All Above All, a coalition of advocacy organizations, has pushed back against this conventional wisdom and urged Democratic legislators to start actively working to end the Hyde Amendment.

Standing alongside coalition members at the Wednesday press conference, Schakowsky thanked advocates for helping pro-choice members of Congress “feel bold and supported and on the winning side of this issue,” after too many years of having “acquiesced” to demands from Republicans to attach anti-choice riders to must-pass spending bills.

“I can’t tell you how great it feels to be on offense on the issue of reproductive health care,” Schakowsky said.

Conservative legislators and advocates often argue that Americans oppose “taxpayer-funded abortions,” but new polling suggests the opposite.

A survey conducted by Hart Research Associates found that more than half (56 percent) of voters would support legislation like the EACH Woman Act that would require Medicaid to cover all pregnancy-related care, including abortion.

Three in four voters, including 62 percent of Republicans, agreed that “as long as abortion is legal, the amount of money a woman has or does not have should not prevent her from being able to have an abortion.”

Advocates for reproductive choice in communities of color praised the legislation Wednesday.

“The EACH Woman Act puts the power back in the hands of Black women, in varying financial and life situations, and gives options that best suit their families’ needs,” Michelle Batchelor, national director for In Our Own Voice: National Black Women’s Reproductive Justice Agenda, said in a statement.
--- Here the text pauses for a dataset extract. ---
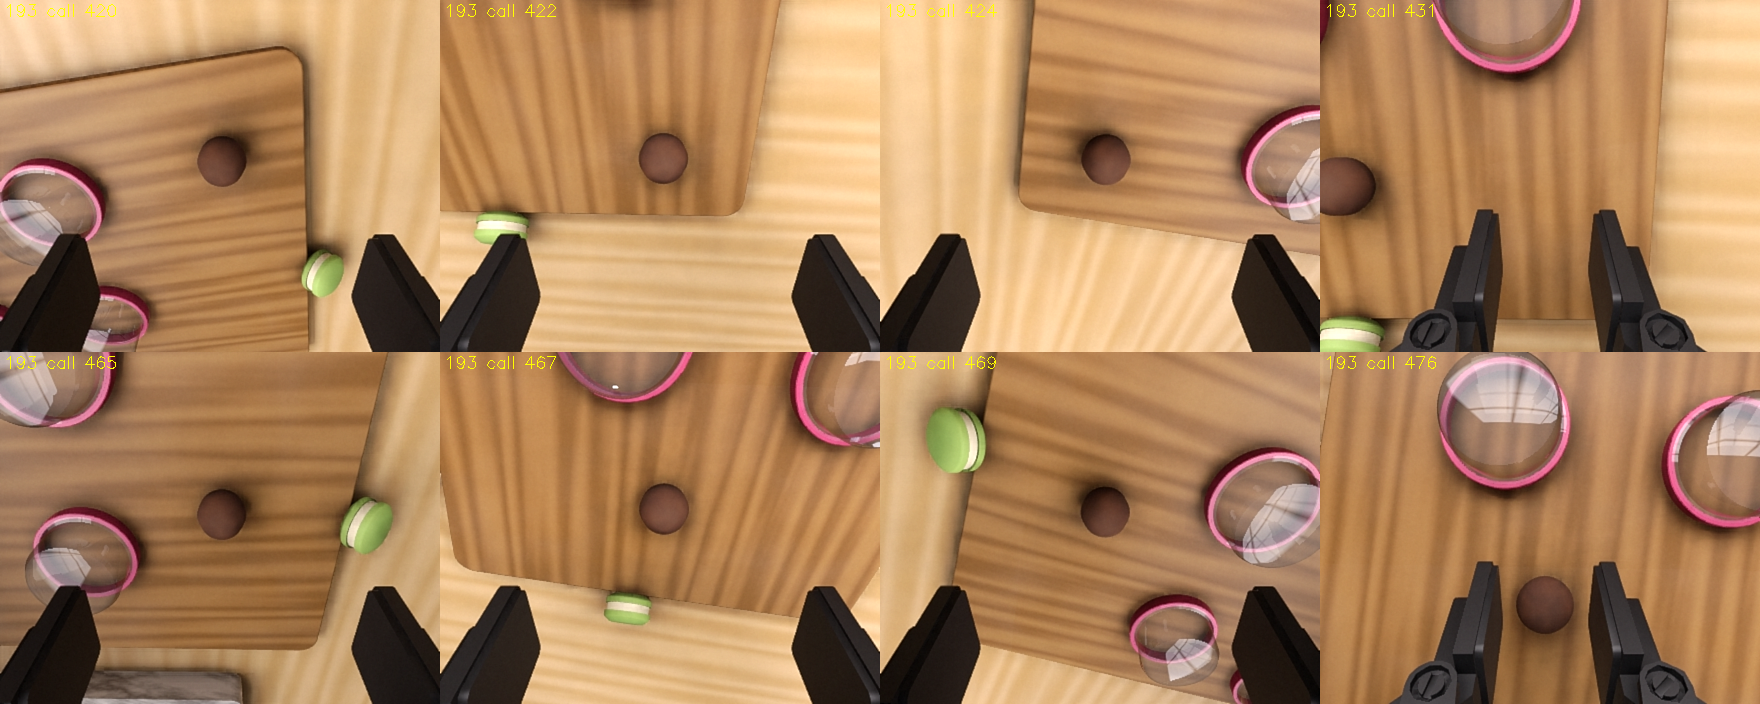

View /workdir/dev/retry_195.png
“Many Asian American and Pacific Islander (AAPI) women already face cultural and linguistic barriers to accessing health care,” Miriam Yeung, executive director of the National Asian Pacific American Women’s Forum, said in a statement. “With over one million AAPI women living in poverty, a number that has grown over the past several years, Medicaid coverage for the full range of reproductive health services is more crucial than ever for our community.”

“I talk to Latinas every day who live with the injustice of coverage bans,” González-Rojas said. “We are ready to do what it takes to make Hyde history.”